The bills would prohibit a college or university from paying membership dues or reimbursing travel or lodging for faculty members who attend meetings of groups that promote a boycott. The professors' association said that universities should make those types of decisions on the basis of professional standards, not the dictates of politicians.

"Whatever one's views regarding the various proposed boycotts of Israeli scholars and universities (my own opposition to such boycotts over the years is a matter of record), " Columbia University President Lee Bollinger, a leading First Amendment scholar, said in a statement, "it is essential that these opinions be expressed through the exercise of First Amendment rights in a public forum, not through enactment of laws infringing free speech."

He added that "the curbs on free speech contained in the anti-boycott legislation appear to violate the U.S. Constitution, as it has been interpreted for decades, and would degrade the academic freedom long cherished not only at Columbia but across all of American higher education."

State Sen. Ira Silverstein, the sponsor of the Illinois legislation, said he saw the issue as "plainly anti-Semitic."

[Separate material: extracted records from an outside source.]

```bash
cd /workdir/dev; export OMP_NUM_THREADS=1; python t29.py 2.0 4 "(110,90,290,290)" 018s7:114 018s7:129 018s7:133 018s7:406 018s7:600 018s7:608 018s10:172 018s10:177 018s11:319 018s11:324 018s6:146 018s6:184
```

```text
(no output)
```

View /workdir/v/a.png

"I'm all for free speech," he said in an interview, "but I just thought what they did was wrong."

Silverstein said he had no opinion about the constitutionality of his bill.

Illinois Reps. Peter Roskam, a Republican, and Dan Lipinski, a Democrat, contend in their anti-boycott legislation that "discriminatory boycotts violate the principle of academic freedom guaranteed by the United States."

Lipinski, who earned a doctorate in political science from Duke University and has taught U.S. government at the University of Notre Dame, said he supported the legislation as a way to discourage the boycott.

"I am hopeful there won't be a need to pass this bill because universities will see the folly of imposing such a boycott," he said in a statement.

Opponents fighting the bills as attacks on free speech say they have a chilling effect.

"The fact these bills have even been introduced in so many states sends a signal to academics that if you express a viewpoint in support of Palestinian rights, you're going to be silenced," said Radhika Sainath, a staff attorney at Palestine Solidarity Legal Support and cooperating counsel at the Center for Constitutional Rights.